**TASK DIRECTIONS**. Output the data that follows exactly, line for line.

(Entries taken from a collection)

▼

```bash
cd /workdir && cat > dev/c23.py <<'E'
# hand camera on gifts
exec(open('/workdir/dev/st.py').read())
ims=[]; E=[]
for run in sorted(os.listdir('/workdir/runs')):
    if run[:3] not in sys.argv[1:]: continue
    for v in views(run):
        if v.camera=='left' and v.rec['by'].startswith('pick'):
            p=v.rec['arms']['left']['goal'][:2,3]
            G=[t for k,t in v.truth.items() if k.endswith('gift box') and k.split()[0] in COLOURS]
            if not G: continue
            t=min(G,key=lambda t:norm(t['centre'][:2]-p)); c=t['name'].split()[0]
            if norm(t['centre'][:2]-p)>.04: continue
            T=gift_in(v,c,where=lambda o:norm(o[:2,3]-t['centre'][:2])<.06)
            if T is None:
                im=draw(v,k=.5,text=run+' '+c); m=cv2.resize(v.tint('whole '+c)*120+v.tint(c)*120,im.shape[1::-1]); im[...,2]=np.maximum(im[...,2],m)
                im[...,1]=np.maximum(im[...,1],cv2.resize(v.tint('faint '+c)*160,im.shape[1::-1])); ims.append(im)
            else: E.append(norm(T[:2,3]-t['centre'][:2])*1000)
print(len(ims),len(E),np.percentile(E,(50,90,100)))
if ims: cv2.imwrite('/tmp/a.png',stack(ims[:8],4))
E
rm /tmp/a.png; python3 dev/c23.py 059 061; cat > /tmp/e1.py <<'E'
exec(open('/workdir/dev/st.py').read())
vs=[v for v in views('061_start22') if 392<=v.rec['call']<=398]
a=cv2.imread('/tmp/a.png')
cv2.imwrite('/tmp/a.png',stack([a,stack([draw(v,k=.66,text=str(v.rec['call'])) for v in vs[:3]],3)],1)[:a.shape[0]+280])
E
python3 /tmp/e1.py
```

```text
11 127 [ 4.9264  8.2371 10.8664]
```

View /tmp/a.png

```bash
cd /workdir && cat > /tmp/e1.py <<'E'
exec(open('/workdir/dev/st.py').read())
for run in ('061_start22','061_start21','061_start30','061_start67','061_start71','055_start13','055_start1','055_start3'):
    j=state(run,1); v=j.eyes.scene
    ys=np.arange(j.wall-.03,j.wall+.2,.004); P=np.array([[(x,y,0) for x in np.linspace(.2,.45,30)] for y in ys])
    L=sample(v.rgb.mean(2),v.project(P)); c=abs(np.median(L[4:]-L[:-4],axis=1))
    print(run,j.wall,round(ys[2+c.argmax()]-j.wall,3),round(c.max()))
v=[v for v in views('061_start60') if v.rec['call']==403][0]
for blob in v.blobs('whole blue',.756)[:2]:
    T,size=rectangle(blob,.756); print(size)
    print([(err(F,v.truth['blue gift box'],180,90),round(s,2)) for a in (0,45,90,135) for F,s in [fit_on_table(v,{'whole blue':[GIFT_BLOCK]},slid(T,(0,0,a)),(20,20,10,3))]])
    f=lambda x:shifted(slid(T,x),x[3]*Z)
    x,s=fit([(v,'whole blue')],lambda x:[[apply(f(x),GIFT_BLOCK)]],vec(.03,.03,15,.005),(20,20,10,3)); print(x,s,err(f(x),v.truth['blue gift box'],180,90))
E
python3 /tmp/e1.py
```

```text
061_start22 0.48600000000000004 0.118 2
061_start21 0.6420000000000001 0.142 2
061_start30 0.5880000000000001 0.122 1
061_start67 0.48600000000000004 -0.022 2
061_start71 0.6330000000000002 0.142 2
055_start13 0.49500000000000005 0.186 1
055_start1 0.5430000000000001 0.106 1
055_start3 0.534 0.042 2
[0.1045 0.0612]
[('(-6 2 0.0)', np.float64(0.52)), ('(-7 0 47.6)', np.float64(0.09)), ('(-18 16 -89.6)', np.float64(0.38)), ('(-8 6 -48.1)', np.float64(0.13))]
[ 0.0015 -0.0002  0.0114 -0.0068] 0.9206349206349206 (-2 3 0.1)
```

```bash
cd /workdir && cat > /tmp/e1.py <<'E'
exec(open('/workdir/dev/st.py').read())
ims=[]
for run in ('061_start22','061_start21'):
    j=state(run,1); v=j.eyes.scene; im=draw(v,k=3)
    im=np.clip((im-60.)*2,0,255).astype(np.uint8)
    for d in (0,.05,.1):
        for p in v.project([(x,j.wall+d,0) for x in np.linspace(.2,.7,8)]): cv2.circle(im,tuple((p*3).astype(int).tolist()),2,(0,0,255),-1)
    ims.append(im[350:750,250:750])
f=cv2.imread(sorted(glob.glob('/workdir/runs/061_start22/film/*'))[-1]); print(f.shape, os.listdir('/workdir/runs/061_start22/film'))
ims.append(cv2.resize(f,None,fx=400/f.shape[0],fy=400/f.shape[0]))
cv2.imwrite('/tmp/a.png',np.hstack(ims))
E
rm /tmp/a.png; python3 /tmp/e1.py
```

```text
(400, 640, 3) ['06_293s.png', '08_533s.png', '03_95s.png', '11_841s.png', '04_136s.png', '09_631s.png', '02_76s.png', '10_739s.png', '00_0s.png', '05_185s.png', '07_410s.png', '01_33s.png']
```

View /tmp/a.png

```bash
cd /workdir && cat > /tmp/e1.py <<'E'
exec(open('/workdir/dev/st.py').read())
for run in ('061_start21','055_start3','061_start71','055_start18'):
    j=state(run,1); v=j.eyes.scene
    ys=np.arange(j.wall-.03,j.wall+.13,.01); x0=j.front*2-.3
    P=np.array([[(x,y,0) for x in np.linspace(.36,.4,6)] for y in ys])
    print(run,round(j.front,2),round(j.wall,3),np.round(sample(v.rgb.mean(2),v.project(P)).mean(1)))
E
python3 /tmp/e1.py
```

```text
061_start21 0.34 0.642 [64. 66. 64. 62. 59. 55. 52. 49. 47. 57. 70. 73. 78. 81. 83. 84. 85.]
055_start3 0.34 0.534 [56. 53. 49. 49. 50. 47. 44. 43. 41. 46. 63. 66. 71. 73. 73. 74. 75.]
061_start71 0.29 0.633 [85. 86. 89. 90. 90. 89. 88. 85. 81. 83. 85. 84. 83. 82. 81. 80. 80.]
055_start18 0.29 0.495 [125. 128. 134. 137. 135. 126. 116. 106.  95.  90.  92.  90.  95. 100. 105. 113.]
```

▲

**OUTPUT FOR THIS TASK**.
```bash
cd /workdir && cat > dev/c23.py <<'E'
# hand camera on gifts
exec(open('/workdir/dev/st.py').read())
ims=[]; E=[]
for run in sorted(os.listdir('/workdir/runs')):
    if run[:3] not in sys.argv[1:]: continue
    for v in views(run):
        if v.camera=='left' and v.rec['by'].startswith('pick'):
            p=v.rec['arms']['left']['goal'][:2,3]
            G=[t for k,t in v.truth.items() if k.endswith('gift box') and k.split()[0] in COLOURS]
            if not G: continue
            t=min(G,key=lambda t:norm(t['centre'][:2]-p)); c=t['name'].split()[0]
            if norm(t['centre'][:2]-p)>.04: continue
            T=gift_in(v,c,where=lambda o:norm(o[:2,3]-t['centre'][:2])<.06)
            if T is None:
                im=draw(v,k=.5,text=run+' '+c); m=cv2.resize(v.tint('whole '+c)*120+v.tint(c)*120,im.shape[1::-1]); im[...,2]=np.maximum(im[...,2],m)
                im[...,1]=np.maximum(im[...,1],cv2.resize(v.tint('faint '+c)*160,im.shape[1::-1])); ims.append(im)
            else: E.append(norm(T[:2,3]-t['centre'][:2])*1000)
print(len(ims),len(E),np.percentile(E,(50,90,100)))
if ims: cv2.imwrite('/tmp/a.png',stack(ims[:8],4))
E
rm /tmp/a.png; python3 dev/c23.py 059 061; cat > /tmp/e1.py <<'E'
exec(open('/workdir/dev/st.py').read())
vs=[v for v in views('061_start22') if 392<=v.rec['call']<=398]
a=cv2.imread('/tmp/a.png')
cv2.imwrite('/tmp/a.png',stack([a,stack([draw(v,k=.66,text=str(v.rec['call'])) for v in vs[:3]],3)],1)[:a.shape[0]+280])
E
python3 /tmp/e1.py
```

```text
11 127 [ 4.9264  8.2371 10.8664]
```

View /tmp/a.png

```bash
cd /workdir && cat > /tmp/e1.py <<'E'
exec(open('/workdir/dev/st.py').read())
for run in ('061_start22','061_start21','061_start30','061_start67','061_start71','055_start13','055_start1','055_start3'):
    j=state(run,1); v=j.eyes.scene
    ys=np.arange(j.wall-.03,j.wall+.2,.004); P=np.array([[(x,y,0) for x in np.linspace(.2,.45,30)] for y in ys])
    L=sample(v.rgb.mean(2),v.project(P)); c=abs(np.median(L[4:]-L[:-4],axis=1))
    print(run,j.wall,round(ys[2+c.argmax()]-j.wall,3),round(c.max()))
v=[v for v in views('061_start60') if v.rec['call']==403][0]
for blob in v.blobs('whole blue',.756)[:2]:
    T,size=rectangle(blob,.756); print(size)
    print([(err(F,v.truth['blue gift box'],180,90),round(s,2)) for a in (0,45,90,135) for F,s in [fit_on_table(v,{'whole blue':[GIFT_BLOCK]},slid(T,(0,0,a)),(20,20,10,3))]])
    f=lambda x:shifted(slid(T,x),x[3]*Z)
    x,s=fit([(v,'whole blue')],lambda x:[[apply(f(x),GIFT_BLOCK)]],vec(.03,.03,15,.005),(20,20,10,3)); print(x,s,err(f(x),v.truth['blue gift box'],180,90))
E
python3 /tmp/e1.py
```

```text
061_start22 0.48600000000000004 0.118 2
061_start21 0.6420000000000001 0.142 2
061_start30 0.5880000000000001 0.122 1
061_start67 0.48600000000000004 -0.022 2
061_start71 0.6330000000000002 0.142 2
055_start13 0.49500000000000005 0.186 1
055_start1 0.5430000000000001 0.106 1
055_start3 0.534 0.042 2
[0.1045 0.0612]
[('(-6 2 0.0)', np.float64(0.52)), ('(-7 0 47.6)', np.float64(0.09)), ('(-18 16 -89.6)', np.float64(0.38)), ('(-8 6 -48.1)', np.float64(0.13))]
[ 0.0015 -0.0002  0.0114 -0.0068] 0.9206349206349206 (-2 3 0.1)
```

```bash
cd /workdir && cat > /tmp/e1.py <<'E'
exec(open('/workdir/dev/st.py').read())
ims=[]
for run in ('061_start22','061_start21'):
    j=state(run,1); v=j.eyes.scene; im=draw(v,k=3)
    im=np.clip((im-60.)*2,0,255).astype(np.uint8)
    for d in (0,.05,.1):
        for p in v.project([(x,j.wall+d,0) for x in np.linspace(.2,.7,8)]): cv2.circle(im,tuple((p*3).astype(int).tolist()),2,(0,0,255),-1)
    ims.append(im[350:750,250:750])
f=cv2.imread(sorted(glob.glob('/workdir/runs/061_start22/film/*'))[-1]); print(f.shape, os.listdir('/workdir/runs/061_start22/film'))
ims.append(cv2.resize(f,None,fx=400/f.shape[0],fy=400/f.shape[0]))
cv2.imwrite('/tmp/a.png',np.hstack(ims))
E
rm /tmp/a.png; python3 /tmp/e1.py
```

```text
(400, 640, 3) ['06_293s.png', '08_533s.png', '03_95s.png', '11_841s.png', '04_136s.png', '09_631s.png', '02_76s.png', '10_739s.png', '00_0s.png', '05_185s.png', '07_410s.png', '01_33s.png']
```

View /tmp/a.png

```bash
cd /workdir && cat > /tmp/e1.py <<'E'
exec(open('/workdir/dev/st.py').read())
for run in ('061_start21','055_start3','061_start71','055_start18'):
    j=state(run,1); v=j.eyes.scene
    ys=np.arange(j.wall-.03,j.wall+.13,.01); x0=j.front*2-.3
    P=np.array([[(x,y,0) for x in np.linspace(.36,.4,6)] for y in ys])
    print(run,round(j.front,2),round(j.wall,3),np.round(sample(v.rgb.mean(2),v.project(P)).mean(1)))
E
python3 /tmp/e1.py
```

```text
061_start21 0.34 0.642 [64. 66. 64. 62. 59. 55. 52. 49. 47. 57. 70. 73. 78. 81. 83. 84. 85.]
055_start3 0.34 0.534 [56. 53. 49. 49. 50. 47. 44. 43. 41. 46. 63. 66. 71. 73. 73. 74. 75.]
061_start71 0.29 0.633 [85. 86. 89. 90. 90. 89. 88. 85. 81. 83. 85. 84. 83. 82. 81. 80. 80.]
055_start18 0.29 0.495 [125. 128. 134. 137. 135. 126. 116. 106.  95.  90.  92.  90.  95. 100. 105. 113.]
```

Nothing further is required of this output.